Lundi 4 août 2008 à 17 h 18
Voilà maintenant bien 6 mois que, un peu contraint de vendre ma vieille bécane de jeux histoire d'acheter un portable en vu de mon séjour aux US, j'en ai profité pour récupérer une 360 - afin de pouvoir toujours jouer de temps à autres.
'Faut dire aussi que pas mal de jeux sur la console de 'Crosoft avait réussi à attiser ma curiosité - alors qu'en comparaison, à part STALKER, j'avais trouvé l'actu' PC assez morne (ok, y avait bien ArmA, mais à son lancement, il était bien pourri par les bugs et une IA déséquilibrée).




Maintenant que pas mal de jeux sympa sont sortis ou vont sortir sur PC (Crysis, Clear Sky, ArmA 2, Project Origin voire GTA IV ?), je me tâte pour me racheter une petite bécane de jeux.
Surtout que les prix ont rarement été aussi bas, et que la course aux ultra-hautes résolutions m'arrange bien, en tant qu'utilisateur de vidéoprojecteur HD Ready (=1280*720 pixels; autant dire qu'avec des cartes faisant tourner tous les jeux actuels en 1600*1200 full AA et AF à 60-80 FPS, j'aurai le temps de voir venir avant que ça ne rame sur ma toile :).

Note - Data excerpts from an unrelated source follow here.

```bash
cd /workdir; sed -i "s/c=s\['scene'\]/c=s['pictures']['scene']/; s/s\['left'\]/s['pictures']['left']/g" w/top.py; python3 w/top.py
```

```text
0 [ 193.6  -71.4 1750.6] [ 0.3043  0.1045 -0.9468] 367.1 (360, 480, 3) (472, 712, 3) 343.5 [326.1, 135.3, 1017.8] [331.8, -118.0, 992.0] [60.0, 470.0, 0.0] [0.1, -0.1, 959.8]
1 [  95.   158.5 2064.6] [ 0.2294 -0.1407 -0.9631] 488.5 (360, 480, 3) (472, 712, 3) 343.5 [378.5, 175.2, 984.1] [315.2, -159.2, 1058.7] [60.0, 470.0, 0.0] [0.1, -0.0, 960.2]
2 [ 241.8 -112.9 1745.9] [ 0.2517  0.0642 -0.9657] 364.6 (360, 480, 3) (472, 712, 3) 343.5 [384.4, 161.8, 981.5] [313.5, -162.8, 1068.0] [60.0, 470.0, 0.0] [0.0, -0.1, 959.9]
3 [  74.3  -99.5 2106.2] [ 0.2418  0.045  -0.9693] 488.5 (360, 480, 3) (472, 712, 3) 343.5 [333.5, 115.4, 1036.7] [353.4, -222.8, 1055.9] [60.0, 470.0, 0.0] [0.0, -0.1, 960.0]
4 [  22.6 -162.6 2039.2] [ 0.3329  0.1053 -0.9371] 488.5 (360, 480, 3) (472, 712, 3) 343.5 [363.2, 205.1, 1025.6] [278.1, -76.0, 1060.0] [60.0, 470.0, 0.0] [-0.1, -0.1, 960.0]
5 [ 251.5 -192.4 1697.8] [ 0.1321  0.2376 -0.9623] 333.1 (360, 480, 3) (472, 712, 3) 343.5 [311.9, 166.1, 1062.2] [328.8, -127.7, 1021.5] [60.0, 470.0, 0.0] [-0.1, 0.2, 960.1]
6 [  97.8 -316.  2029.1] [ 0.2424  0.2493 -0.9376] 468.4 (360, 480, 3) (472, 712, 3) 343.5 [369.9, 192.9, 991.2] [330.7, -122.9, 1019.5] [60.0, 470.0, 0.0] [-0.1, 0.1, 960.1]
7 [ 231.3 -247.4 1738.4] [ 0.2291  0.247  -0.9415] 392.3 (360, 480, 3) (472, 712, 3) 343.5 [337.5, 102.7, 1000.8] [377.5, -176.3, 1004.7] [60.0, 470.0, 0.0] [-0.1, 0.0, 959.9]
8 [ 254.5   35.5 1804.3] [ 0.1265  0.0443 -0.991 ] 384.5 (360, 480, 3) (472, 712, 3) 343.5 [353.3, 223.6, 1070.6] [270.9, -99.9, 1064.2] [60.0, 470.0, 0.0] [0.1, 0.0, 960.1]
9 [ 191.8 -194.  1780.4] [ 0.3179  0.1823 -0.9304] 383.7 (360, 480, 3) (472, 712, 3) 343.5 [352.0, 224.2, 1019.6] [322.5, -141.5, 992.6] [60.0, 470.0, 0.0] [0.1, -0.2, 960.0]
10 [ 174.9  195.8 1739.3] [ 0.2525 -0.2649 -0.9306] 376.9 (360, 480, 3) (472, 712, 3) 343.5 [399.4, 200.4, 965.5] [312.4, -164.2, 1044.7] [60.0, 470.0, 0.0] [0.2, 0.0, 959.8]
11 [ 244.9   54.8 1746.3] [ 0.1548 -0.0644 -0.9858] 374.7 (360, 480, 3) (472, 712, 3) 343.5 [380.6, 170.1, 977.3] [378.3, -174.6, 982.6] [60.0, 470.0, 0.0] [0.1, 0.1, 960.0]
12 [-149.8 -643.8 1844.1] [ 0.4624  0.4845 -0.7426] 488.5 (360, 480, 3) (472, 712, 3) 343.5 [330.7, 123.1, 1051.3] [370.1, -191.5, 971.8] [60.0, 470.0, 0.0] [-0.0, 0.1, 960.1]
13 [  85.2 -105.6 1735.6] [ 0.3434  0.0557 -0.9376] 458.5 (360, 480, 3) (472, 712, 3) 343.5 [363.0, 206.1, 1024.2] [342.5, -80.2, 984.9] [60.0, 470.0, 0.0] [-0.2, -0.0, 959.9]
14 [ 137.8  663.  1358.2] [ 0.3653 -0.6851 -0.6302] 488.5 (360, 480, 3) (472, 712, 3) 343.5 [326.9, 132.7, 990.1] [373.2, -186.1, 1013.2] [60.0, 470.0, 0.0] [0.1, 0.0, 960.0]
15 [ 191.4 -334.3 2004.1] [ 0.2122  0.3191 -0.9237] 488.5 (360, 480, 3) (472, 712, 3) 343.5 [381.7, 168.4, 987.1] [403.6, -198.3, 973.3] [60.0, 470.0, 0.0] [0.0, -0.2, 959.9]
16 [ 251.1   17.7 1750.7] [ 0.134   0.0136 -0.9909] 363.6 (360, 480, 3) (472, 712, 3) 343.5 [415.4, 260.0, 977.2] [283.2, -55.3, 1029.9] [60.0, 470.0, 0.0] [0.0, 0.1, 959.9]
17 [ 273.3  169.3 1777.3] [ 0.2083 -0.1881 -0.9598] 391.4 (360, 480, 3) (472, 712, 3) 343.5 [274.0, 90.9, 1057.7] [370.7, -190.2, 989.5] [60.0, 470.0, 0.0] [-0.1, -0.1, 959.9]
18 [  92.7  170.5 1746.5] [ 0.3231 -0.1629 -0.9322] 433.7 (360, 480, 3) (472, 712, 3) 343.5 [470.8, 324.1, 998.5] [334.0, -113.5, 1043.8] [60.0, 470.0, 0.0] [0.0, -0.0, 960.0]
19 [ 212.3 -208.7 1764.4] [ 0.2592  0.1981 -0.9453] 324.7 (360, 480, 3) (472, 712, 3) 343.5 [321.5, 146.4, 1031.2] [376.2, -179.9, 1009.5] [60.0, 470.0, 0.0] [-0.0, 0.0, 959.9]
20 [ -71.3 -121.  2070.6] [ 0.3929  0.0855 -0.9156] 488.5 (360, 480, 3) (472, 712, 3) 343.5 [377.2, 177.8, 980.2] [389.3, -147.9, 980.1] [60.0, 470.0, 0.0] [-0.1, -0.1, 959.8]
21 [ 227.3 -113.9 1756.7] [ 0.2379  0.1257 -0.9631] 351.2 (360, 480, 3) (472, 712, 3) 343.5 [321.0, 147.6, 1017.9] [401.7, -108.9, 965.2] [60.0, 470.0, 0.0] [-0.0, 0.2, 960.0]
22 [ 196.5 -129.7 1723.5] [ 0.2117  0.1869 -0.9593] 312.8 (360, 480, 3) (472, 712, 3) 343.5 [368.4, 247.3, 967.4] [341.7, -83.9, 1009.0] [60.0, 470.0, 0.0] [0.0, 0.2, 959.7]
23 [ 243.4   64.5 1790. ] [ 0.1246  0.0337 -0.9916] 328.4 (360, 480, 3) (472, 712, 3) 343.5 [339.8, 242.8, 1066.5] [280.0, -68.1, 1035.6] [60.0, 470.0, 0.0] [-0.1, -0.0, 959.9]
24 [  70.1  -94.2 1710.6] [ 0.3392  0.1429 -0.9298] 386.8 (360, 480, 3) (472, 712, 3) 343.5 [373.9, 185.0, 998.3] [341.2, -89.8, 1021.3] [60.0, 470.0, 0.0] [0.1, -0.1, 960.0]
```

Aussi, voilà donc le moment de faire un petit bilan de cette expérience de jeu sur consoles - ma première depuis la... Megadrive (ça nous rajeunit pas tout ça).
Vos commentaires sont bien évidemment les bienvenus.


Les Jeux conseillés

Dead Rising: le jeu le plus frustrant du monde, avec une entrée en matière rédhibitoire (1/2h de cinématiques, des temps de chargements incessants).
Sans compter qu'on est lâché, sans presque aucune aide, dans un centre commercial infesté de zombies, avec un perso' plutôt faible.
Autrement dit: on est complètement largué.
Puis, petit à petit et, surtout, une fois qu'on s'est fait à l'idée qu'il vaut mieux jouer une première fois "pour du beurre", histoire de monter son perso'... on commence à apprécier le jeu.
A fortiori une fois qu'on a mis la main sur les tronçonneuses de ce foutu clown, qu'on peut booster avec 3 bouquins, histoire de multiplier leur durabilité par 27 ou un truc du genre.
Là, d'un coup, la frustration disparaît - et on s'amuse enfin à massacrer les zombies par paquets de 100.
Et on est prêt à recommencer le jeu pour de bon, histoire de finir tous les cas et d'apprécier la belle brochette de personnages secondaires (un bon point pour le character design).



Sous des allures de jeu next-gen (techniquement, c'est tout de même sacrément réussi, hormis les loadings: animations, détails des textures et modélisation des persos' principaux), on découvre en fait un jeu assez old-school, et plutôt dirigiste, où l'erreur est vite synonyme de sanction (parfois définitive).
C'est peut-être d'ailleurs pour ça que j'ai eu recours à une soluce pour le finir sans prise de tête, comme les jeux auxquels je jouais étant gosse sur ma Megadrive - ça ne m'était pas arrivé depuis des années.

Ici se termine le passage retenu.